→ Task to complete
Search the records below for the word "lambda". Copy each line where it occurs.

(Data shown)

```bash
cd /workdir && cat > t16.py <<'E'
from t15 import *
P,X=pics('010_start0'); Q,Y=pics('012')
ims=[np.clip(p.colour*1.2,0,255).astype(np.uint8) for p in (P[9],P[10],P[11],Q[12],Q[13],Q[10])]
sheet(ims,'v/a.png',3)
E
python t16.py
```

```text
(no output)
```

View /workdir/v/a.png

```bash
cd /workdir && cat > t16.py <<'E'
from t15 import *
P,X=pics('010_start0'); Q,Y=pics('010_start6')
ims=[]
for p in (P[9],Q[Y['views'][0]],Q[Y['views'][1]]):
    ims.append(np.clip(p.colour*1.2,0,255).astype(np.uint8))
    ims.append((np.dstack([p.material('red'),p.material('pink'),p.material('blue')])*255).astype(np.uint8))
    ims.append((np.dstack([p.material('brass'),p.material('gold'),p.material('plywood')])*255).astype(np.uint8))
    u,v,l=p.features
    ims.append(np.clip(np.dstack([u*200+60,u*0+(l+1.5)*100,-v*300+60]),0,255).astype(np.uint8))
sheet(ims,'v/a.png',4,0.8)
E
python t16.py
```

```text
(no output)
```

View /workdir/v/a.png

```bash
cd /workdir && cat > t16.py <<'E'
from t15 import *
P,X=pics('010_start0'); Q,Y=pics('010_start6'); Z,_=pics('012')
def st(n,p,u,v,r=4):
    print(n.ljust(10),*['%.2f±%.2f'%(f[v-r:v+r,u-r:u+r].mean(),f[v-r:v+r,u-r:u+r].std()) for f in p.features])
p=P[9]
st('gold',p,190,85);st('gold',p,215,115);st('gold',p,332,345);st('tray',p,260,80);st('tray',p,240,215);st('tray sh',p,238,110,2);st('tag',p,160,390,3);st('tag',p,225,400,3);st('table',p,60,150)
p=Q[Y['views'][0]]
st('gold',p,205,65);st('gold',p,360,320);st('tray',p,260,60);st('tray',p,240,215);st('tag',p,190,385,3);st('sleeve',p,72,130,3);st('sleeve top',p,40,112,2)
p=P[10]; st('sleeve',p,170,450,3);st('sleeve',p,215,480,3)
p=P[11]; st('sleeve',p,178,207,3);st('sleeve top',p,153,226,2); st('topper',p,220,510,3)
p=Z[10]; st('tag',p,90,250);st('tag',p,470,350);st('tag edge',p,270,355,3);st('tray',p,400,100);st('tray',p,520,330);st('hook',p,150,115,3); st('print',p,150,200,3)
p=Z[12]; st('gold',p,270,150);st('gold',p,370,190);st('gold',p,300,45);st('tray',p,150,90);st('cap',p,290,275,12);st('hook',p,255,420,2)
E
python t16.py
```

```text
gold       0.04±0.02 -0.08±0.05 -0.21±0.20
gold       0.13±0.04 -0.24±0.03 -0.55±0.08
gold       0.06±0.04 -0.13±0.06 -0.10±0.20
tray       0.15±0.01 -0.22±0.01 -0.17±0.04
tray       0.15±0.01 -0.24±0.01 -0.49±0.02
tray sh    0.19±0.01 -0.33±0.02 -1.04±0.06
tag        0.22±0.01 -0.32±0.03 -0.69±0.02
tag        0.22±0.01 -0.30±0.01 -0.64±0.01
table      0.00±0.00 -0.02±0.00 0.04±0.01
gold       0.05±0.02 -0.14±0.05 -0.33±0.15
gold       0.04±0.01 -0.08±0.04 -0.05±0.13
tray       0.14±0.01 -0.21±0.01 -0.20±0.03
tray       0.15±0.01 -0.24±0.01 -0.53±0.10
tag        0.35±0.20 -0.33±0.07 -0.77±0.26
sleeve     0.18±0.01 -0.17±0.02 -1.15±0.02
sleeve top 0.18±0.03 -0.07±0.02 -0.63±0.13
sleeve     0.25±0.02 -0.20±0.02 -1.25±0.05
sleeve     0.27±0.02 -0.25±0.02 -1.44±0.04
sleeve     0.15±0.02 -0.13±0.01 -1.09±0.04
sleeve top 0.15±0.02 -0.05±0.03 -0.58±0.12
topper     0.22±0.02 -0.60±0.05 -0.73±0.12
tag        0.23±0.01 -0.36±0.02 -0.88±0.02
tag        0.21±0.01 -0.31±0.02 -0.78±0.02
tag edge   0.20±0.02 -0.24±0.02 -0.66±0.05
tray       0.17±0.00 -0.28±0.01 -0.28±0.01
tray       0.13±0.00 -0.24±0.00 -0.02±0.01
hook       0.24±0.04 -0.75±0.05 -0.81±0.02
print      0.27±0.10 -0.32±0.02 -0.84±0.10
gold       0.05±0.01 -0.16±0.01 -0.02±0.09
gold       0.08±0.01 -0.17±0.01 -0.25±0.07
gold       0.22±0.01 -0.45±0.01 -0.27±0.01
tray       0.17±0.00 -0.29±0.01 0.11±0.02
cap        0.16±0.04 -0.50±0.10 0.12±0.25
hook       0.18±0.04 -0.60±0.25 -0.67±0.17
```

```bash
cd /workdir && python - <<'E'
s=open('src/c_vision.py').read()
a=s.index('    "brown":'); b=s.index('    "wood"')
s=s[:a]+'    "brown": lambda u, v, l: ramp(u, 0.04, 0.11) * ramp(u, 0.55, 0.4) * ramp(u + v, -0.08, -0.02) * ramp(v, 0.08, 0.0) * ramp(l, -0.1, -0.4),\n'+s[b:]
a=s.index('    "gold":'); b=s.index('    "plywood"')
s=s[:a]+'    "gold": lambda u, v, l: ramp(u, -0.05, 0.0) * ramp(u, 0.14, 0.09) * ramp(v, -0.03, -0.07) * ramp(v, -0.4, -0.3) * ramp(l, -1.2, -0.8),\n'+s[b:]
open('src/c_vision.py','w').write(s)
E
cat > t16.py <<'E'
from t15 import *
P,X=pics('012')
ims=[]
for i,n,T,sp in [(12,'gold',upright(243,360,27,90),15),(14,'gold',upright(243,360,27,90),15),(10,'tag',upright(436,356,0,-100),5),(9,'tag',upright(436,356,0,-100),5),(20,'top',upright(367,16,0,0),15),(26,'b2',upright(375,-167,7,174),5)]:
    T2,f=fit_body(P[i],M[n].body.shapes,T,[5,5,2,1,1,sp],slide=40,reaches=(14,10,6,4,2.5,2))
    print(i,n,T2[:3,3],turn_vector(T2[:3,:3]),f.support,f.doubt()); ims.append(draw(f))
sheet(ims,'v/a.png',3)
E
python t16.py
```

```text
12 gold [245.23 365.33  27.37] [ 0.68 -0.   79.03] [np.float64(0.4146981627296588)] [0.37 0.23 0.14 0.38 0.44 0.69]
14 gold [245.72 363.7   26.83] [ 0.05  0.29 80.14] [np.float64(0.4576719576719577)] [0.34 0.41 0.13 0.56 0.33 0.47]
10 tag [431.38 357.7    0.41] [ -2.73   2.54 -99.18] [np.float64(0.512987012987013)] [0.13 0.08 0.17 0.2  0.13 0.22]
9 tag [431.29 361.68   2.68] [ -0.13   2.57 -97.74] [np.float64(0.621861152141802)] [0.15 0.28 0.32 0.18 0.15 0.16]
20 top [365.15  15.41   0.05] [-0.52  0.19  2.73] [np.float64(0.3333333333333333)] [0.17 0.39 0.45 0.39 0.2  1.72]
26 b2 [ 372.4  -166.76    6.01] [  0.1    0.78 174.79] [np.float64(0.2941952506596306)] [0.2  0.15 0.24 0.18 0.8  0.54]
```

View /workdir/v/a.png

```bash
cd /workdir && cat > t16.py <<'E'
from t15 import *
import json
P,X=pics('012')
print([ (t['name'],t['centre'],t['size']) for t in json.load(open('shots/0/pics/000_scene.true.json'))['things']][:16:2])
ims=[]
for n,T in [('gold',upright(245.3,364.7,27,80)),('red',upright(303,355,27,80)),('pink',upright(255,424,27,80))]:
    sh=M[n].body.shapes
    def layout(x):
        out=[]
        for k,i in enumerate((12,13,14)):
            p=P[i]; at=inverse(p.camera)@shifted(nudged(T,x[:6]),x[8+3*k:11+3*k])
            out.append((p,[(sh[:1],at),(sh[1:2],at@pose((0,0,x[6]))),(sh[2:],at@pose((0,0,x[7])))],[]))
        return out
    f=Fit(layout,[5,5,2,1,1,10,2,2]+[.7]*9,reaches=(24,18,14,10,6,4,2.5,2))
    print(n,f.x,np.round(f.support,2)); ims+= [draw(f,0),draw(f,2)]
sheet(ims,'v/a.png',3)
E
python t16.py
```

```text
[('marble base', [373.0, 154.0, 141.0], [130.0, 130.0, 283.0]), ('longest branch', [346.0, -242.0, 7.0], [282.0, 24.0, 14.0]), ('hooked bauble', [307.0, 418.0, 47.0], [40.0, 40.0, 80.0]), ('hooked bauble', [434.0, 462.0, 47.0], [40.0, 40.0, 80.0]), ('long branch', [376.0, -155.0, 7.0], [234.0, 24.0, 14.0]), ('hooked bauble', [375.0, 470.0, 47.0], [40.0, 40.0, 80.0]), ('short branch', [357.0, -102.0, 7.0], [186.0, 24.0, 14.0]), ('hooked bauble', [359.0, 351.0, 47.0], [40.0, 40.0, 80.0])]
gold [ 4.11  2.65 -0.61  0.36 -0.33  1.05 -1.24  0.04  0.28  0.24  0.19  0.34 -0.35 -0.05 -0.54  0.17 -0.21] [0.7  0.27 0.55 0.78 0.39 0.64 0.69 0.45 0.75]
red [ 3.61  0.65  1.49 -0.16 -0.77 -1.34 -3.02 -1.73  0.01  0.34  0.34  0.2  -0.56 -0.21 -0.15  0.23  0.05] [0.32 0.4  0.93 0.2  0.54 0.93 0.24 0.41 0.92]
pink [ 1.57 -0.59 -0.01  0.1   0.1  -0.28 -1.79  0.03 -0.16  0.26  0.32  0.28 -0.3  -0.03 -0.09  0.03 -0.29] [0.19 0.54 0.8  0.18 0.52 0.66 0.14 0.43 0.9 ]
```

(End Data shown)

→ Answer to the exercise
s=s[:a]+'    "brown": lambda u, v, l: ramp(u, 0.04, 0.11) * ramp(u, 0.55, 0.4) * ramp(u + v, -0.08, -0.02) * ramp(v, 0.08, 0.0) * ramp(l, -0.1, -0.4),\n'+s[b:]
s=s[:a]+'    "gold": lambda u, v, l: ramp(u, -0.05, 0.0) * ramp(u, 0.14, 0.09) * ramp(v, -0.03, -0.07) * ramp(v, -0.4, -0.3) * ramp(l, -1.2, -0.8),\n'+s[b:]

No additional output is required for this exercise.